Sigmund Freud wrote a small essay on jokes and their relationship to the unconscious. It was a very interesting work from a man who few people thought had a sense of humor. Freud’s contribution to “the talking cure” was to make the unconscious conscious through introspection leading to insight. He taught about the structure of insight as we have a specific storyline or narrative of our life that has a very predictable ending. Insight allows us to review the entire story from a different perspective, freeing up the possibility of a new ending. Jokes, likewise, have a specific storyline with a predicable ending. The punch line allows us to review and revise the entire story from a different, more humorous perspective. One we take seriously and one we laugh with.
I like being with people who take the training seriously, but not themselves. In Aikido, we are told to train in a joyful manner, yet we look so serious (often locked into a judgment frame of mind). This is my hobby. While I consider myself a serious student of Aikido, I still do it for the enjoyment of training. I have often been asked what I intend to do with my training. Many think I am joking when I say I am doing what I intended to do, I train. The training is the process and the destination.
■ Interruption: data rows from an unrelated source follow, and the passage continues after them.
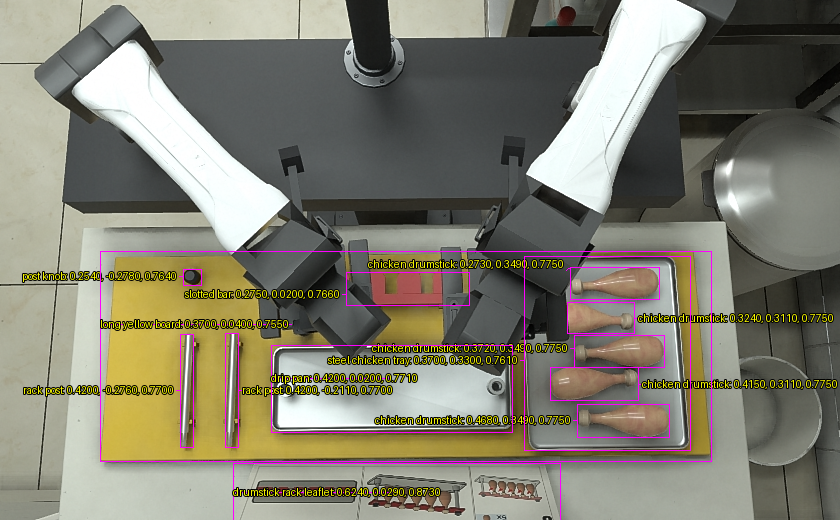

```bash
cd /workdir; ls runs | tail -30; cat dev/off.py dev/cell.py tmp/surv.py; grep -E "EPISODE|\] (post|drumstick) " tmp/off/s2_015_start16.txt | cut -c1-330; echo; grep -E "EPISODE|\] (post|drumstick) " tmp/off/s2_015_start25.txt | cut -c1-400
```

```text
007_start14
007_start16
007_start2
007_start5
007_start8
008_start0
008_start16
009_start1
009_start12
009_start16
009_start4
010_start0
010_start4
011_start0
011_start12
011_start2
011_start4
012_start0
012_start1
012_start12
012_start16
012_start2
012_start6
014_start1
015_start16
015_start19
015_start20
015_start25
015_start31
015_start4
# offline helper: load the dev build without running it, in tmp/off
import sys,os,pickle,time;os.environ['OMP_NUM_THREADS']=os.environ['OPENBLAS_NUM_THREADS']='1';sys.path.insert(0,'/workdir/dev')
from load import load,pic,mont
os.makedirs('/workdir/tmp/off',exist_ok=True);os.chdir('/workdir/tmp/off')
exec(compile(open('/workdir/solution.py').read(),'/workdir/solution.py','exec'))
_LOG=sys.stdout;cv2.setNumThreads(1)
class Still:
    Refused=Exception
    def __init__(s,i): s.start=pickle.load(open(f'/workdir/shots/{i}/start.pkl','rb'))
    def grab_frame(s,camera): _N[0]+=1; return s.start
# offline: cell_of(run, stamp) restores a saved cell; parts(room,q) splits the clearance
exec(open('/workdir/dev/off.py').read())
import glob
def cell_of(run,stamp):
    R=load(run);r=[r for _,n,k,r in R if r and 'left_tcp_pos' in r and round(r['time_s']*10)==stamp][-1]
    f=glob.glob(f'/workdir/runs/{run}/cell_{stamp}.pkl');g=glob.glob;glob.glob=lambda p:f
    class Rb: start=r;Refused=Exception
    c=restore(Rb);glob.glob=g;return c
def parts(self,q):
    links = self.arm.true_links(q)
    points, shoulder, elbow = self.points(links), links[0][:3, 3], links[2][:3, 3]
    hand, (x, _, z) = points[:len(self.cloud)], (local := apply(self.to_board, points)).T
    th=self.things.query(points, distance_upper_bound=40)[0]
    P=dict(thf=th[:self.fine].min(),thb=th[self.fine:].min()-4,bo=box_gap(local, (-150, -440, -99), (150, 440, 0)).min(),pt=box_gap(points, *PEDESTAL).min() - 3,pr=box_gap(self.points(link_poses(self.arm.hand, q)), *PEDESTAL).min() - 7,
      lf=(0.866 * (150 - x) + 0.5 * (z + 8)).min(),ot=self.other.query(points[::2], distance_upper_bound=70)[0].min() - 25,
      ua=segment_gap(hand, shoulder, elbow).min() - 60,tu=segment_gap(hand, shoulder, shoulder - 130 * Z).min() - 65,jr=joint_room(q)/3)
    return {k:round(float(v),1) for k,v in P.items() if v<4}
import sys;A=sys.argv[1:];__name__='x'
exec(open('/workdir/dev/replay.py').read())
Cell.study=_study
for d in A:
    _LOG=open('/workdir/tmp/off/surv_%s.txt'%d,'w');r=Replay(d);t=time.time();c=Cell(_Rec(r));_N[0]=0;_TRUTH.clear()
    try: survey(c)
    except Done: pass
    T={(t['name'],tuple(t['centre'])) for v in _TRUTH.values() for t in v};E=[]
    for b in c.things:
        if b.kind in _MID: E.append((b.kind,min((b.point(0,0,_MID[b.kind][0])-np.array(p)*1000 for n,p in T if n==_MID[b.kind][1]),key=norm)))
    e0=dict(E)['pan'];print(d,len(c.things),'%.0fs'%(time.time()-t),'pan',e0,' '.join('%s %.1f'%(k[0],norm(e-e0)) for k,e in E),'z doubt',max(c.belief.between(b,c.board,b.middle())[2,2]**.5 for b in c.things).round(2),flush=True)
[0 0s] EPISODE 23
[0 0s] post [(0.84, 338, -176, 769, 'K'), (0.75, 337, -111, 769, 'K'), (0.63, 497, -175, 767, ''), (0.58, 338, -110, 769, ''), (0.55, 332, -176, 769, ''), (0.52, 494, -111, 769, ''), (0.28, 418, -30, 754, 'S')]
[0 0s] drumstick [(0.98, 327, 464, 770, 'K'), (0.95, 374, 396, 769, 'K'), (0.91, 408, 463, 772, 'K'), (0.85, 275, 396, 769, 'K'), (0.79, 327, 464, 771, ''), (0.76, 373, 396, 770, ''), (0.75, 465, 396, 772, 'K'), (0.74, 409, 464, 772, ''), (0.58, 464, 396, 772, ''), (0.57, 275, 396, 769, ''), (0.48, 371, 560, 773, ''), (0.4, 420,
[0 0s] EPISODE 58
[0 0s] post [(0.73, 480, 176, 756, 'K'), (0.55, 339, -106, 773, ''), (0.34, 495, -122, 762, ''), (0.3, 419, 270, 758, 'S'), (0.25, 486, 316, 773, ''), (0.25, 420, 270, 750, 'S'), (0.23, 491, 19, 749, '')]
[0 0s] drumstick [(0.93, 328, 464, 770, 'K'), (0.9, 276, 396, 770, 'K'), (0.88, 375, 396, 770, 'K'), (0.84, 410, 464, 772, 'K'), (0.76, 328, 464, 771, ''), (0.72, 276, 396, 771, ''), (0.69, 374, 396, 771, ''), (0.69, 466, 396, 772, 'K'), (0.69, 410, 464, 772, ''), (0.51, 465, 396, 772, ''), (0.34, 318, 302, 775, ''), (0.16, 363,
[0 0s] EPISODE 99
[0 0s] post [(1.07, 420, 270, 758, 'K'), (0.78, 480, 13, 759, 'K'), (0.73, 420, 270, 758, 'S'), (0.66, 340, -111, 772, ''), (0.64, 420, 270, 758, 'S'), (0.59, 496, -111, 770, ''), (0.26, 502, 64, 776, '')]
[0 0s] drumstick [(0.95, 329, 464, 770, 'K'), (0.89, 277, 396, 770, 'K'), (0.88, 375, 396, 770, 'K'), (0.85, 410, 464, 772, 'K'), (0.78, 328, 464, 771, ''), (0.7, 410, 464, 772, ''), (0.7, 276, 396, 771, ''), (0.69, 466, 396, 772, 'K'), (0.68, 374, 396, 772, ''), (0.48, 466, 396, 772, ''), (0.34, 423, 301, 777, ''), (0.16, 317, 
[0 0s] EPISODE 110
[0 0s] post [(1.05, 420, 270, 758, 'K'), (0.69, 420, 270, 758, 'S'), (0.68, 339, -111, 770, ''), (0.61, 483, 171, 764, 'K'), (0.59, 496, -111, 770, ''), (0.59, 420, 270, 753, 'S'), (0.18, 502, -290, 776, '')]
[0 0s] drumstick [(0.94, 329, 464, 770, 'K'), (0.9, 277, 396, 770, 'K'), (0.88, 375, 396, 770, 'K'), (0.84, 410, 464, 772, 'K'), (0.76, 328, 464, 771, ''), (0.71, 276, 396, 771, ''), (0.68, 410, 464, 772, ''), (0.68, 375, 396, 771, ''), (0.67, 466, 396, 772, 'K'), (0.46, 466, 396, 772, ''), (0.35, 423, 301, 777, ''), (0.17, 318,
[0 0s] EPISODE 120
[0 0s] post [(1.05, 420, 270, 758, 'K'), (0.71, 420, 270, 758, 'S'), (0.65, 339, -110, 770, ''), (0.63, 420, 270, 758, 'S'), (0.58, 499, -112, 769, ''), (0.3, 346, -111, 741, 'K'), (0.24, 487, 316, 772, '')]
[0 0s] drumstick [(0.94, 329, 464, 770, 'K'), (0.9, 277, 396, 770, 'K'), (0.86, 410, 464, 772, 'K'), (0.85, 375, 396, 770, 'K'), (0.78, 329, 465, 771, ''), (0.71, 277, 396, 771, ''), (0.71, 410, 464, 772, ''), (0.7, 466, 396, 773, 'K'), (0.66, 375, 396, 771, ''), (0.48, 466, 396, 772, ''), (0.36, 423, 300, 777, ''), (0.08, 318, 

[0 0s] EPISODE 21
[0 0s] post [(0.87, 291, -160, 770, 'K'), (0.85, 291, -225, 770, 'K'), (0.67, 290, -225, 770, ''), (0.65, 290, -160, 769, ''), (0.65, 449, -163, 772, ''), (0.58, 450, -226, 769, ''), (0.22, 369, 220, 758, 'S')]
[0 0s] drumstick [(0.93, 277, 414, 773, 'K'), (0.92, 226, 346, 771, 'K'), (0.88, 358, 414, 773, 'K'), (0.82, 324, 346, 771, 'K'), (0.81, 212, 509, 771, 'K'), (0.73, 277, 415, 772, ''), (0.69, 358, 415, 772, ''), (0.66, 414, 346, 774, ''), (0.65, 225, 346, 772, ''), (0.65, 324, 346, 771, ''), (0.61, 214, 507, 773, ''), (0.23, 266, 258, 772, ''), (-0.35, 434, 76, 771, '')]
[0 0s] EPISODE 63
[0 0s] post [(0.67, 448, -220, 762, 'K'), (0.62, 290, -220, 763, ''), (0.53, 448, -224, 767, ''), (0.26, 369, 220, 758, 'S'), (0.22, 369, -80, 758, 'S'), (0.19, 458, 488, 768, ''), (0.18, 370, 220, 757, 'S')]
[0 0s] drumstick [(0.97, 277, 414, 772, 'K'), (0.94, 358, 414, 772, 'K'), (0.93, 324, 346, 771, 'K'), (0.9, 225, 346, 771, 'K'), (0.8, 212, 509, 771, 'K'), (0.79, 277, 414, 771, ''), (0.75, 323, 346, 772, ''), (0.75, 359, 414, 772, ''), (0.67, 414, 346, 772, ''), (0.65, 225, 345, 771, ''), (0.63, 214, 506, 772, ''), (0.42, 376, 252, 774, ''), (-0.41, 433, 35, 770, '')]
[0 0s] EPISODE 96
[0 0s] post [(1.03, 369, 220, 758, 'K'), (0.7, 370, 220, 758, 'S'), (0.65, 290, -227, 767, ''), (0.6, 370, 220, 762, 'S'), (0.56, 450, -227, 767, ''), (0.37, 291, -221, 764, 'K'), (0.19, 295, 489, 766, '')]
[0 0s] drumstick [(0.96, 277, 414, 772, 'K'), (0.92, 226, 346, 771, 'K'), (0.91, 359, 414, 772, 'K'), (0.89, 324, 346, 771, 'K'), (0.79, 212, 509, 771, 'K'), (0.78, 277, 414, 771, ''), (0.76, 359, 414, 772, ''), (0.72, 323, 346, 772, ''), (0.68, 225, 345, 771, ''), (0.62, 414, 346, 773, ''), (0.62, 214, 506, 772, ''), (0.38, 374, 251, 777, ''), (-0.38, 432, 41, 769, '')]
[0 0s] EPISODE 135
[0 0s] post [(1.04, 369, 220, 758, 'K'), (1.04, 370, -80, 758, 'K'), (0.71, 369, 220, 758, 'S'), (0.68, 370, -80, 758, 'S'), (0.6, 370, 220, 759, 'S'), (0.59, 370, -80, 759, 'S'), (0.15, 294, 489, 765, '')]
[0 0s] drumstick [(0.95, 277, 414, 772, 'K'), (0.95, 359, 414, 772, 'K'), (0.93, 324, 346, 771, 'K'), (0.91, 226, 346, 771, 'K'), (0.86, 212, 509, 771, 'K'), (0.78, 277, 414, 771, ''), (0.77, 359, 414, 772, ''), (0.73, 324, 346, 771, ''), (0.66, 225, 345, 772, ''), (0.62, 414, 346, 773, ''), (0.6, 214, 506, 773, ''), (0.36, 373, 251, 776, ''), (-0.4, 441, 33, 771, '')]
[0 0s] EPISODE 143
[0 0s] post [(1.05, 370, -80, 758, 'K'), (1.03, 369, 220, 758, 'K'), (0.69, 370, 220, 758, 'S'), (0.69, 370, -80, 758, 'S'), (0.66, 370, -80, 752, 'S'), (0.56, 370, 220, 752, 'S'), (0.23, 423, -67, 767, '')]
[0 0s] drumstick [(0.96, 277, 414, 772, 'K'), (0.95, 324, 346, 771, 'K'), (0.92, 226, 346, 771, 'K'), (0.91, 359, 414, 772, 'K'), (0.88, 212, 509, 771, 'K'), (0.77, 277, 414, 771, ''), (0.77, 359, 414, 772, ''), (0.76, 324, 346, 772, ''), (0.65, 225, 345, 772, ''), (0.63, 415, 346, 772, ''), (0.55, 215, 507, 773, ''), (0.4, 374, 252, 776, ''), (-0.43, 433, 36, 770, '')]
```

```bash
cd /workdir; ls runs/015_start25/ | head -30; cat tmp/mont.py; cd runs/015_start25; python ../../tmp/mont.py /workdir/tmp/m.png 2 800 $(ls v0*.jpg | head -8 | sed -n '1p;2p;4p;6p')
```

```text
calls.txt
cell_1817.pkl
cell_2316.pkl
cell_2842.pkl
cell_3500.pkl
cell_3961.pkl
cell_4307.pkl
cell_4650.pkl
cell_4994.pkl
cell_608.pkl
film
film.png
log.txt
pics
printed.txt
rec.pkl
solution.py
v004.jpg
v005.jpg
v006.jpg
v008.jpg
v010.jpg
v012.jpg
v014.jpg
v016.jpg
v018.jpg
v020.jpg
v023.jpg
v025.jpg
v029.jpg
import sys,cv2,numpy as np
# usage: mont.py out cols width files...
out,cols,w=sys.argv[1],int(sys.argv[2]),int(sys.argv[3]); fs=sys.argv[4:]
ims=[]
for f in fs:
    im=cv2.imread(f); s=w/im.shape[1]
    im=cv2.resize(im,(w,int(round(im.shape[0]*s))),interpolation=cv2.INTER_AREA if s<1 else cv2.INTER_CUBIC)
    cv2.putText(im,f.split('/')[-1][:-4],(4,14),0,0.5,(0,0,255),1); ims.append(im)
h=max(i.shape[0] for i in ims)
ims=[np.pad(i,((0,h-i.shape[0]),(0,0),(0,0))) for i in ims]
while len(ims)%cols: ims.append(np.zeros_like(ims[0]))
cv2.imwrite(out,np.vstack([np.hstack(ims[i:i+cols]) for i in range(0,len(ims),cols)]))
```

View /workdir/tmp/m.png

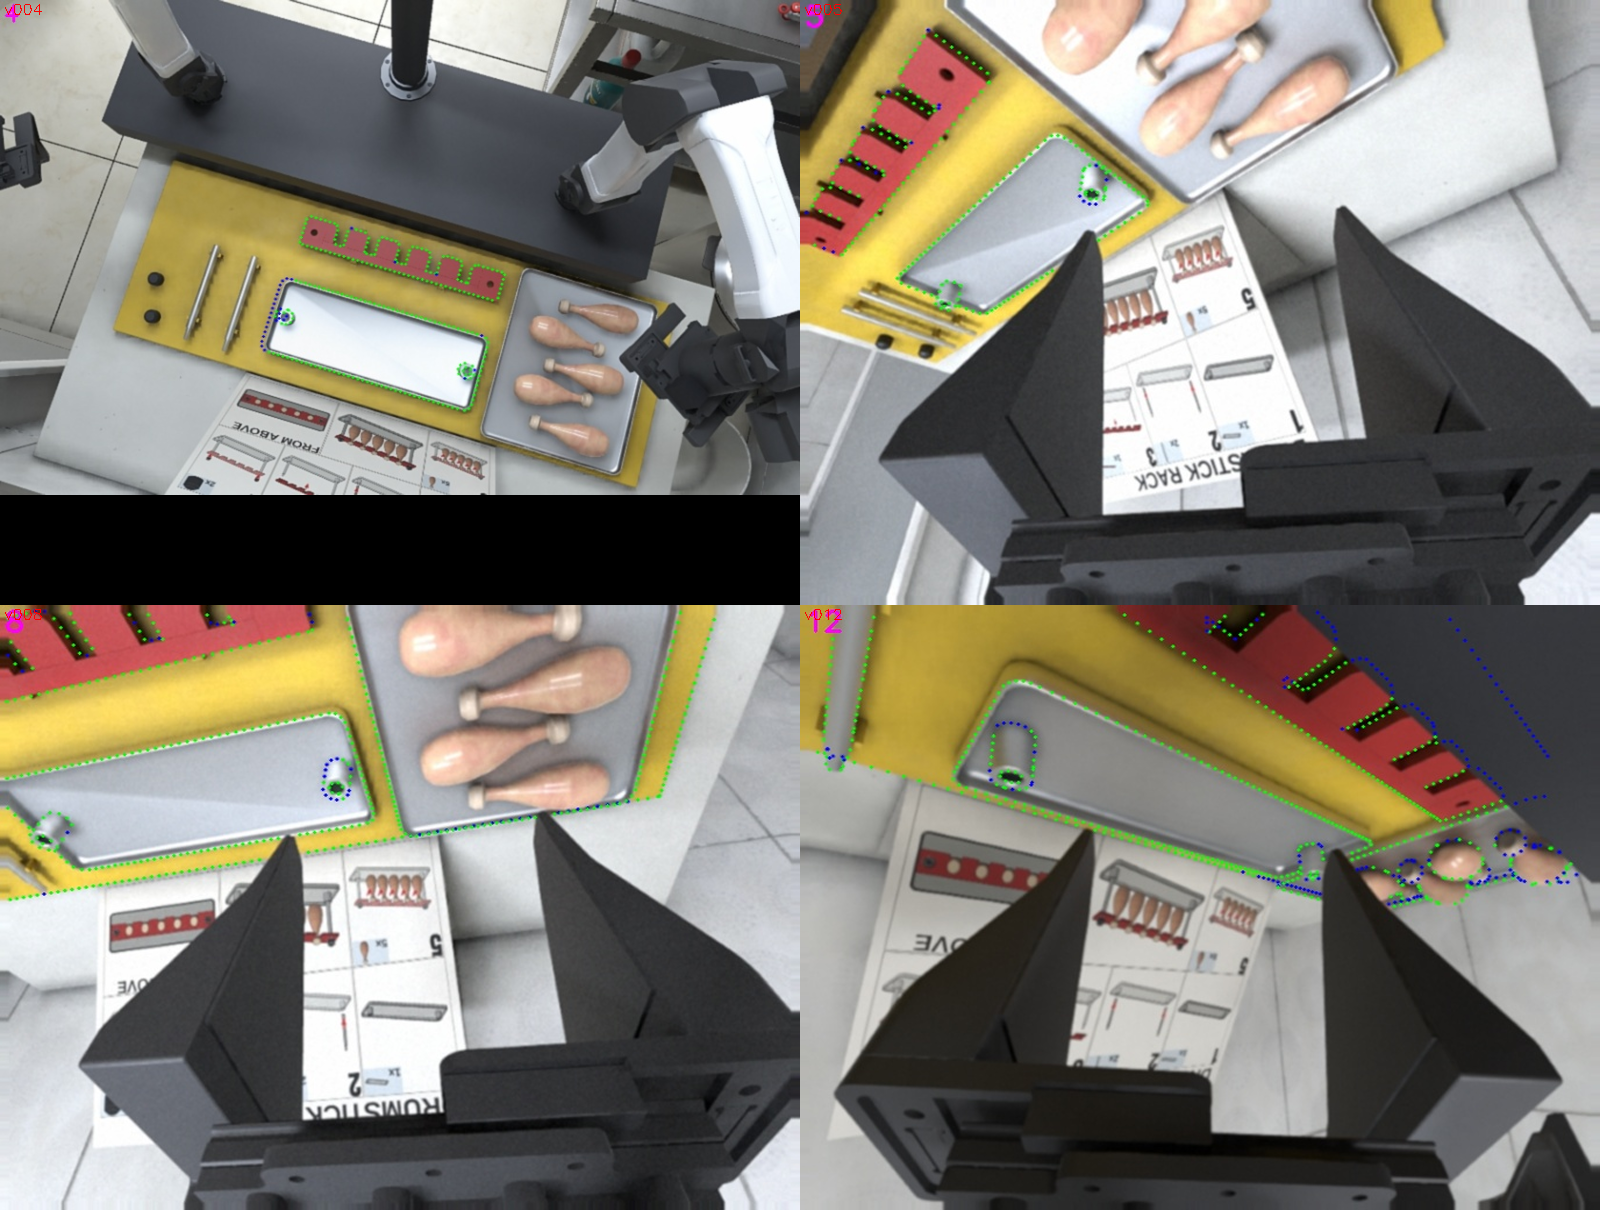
In couples counseling, I usually see people who take themselves and their relationship very seriously. When I asked why they first got together, they usually say because they enjoyed being with each other and making each other laugh. I asked how they stopped themselves from enjoying and laughing with each other now. We usually uncover the self or other judgmental scripts and schema that are being played out. Often we repeat old patterns in an attempt to resolve them, but usually just reinforce them. They say that one of the first things to leave and one of the last things to come back is our sense of humor. Perhaps laughing at others is judgmental, but laughing at ourselves is very healthy and desirable.
When I read existential philosophy, they seem to see the great void with self-referenced dread as if the only thing that is real is negative. On the other hand, in Zen, we seek the void and that cosmic joke is on us as a positive. Insight and enlightenment, not to mention entertainment and enjoyment, is in the laughter.
joy: (1) great happiness, (2) a pleasurable aspect, (3) elevated pleasure, (4) delight, (5) bliss or ecstasy of a sensual, emotional, cognitive, social, or spiritual nature.
I have never trained with people over a long period of time that was not enjoying the training. I have never had someone come into my office complaining there was too much joy in his or her life. When we are filled with judgment, we are empty of joy.
Why do we train? Perhaps we train because we find joy in the process of our interaction with others and in the opportunity and experience of self-reflection and refinement.
Why do we fall in love? (Okay, that is a much harder one.) Perhaps we fall in love because it is a place we find ourselves, lose ourselves, and realize that not everything in life is about us, or being right or wrong, or good or bad. Perhaps if there is judgment, there is no love. Perhaps we are all seeking the joy of love (inter-connected and inter-dependent) that we can only find by letting go.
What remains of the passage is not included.